Ibáñez no acaba la frase. Hugo ha empezado a emitir otro sonido inequívocamente animal. Es evidente que pretende reproducir el hozar de un jabalí, aunque la serie de gruñidos repetitivos y un tanto angustiosos que está lanzando sugiere más bien una escena rural de la matanza del cerdo. A pesar de todo, la broma tiene la capacidad de hacer reír a unos, y de exasperar, por contraste, el ánimo de los elementos más impresionables del grupo.
—¡Bueno, vale ya! ¡Sois unos irresponsables! Estamos en medio de una montaña solitaria, rodeados de bosque.
¿No os dais cuenta? ¡Es verdad, caramba, los jabalís son peligrosos!
—No hay que temer por los jabalís. Si no se ven acorralados no atacan nunca. Además... son vegetarianos...
—Ya... y también budistas, y macrobióticos.
—¿Qué pasa? ¿Es que no son vegetarianos?
—No se dice «vegetarianos», ser vegetariano es una cultura, una actitud vital. Cuando se trata de animales se dice que son herbívoros.
Por unos instantes reina el silencio, un silencio expectante. Parece que Rafa no va a replicar, pero al final responde.

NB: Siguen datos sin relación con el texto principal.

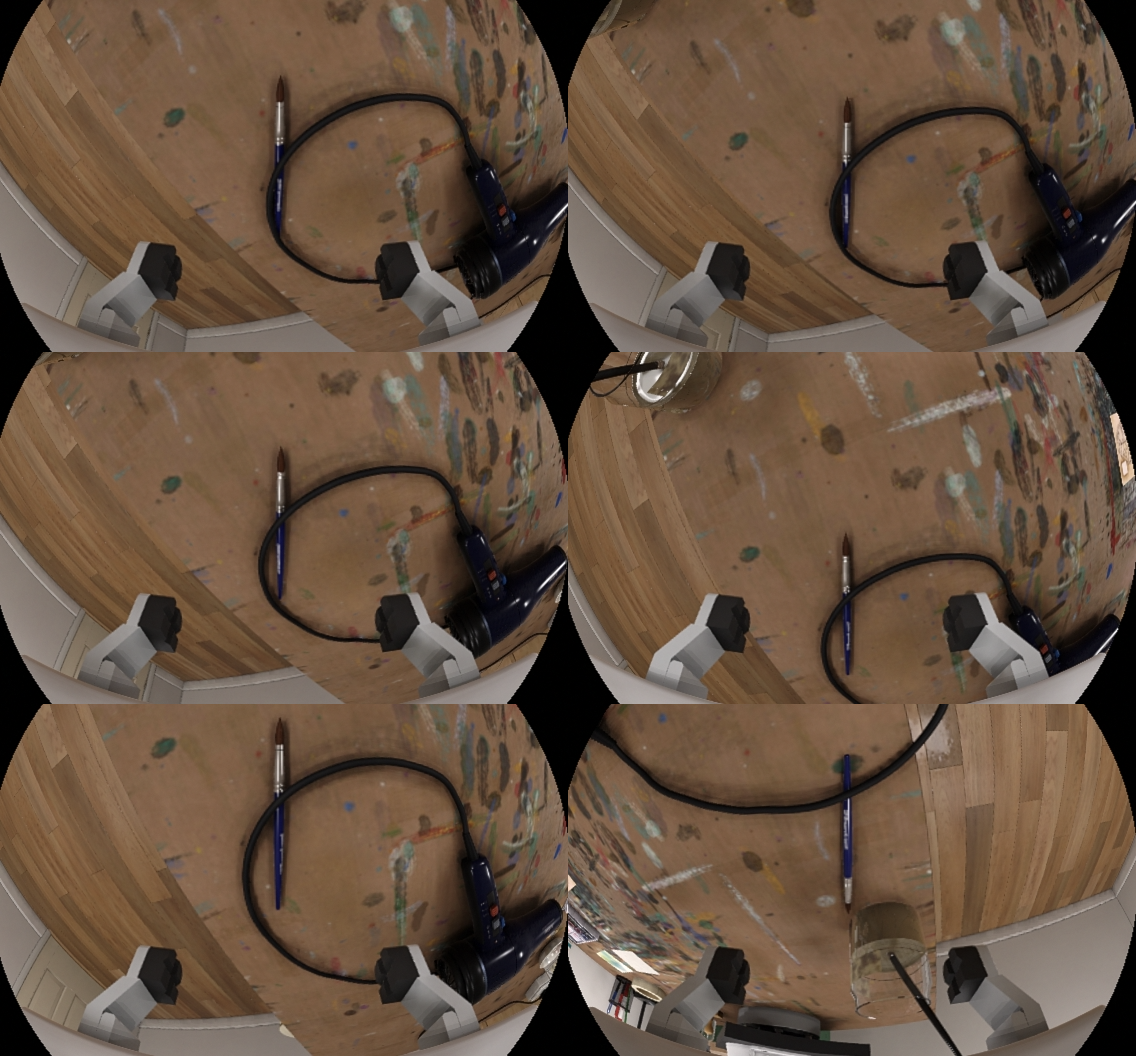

—Bueno. No os preocupéis. No voy a decir nada más en toda la noche... Además Maribel y yo nos vamos a ir a dormir ahora mismo, a las literas.
—Rafa...
—¡Nos vamos ahora mismo!
Rafa y Maribel se levantan y empiezan a recoger sus cosas en medio de un tirante silencio.
—Llevad el encendedor... cuando estéis instalados lo dejáis encima de la primera litera, en la esquina que toca con la puerta.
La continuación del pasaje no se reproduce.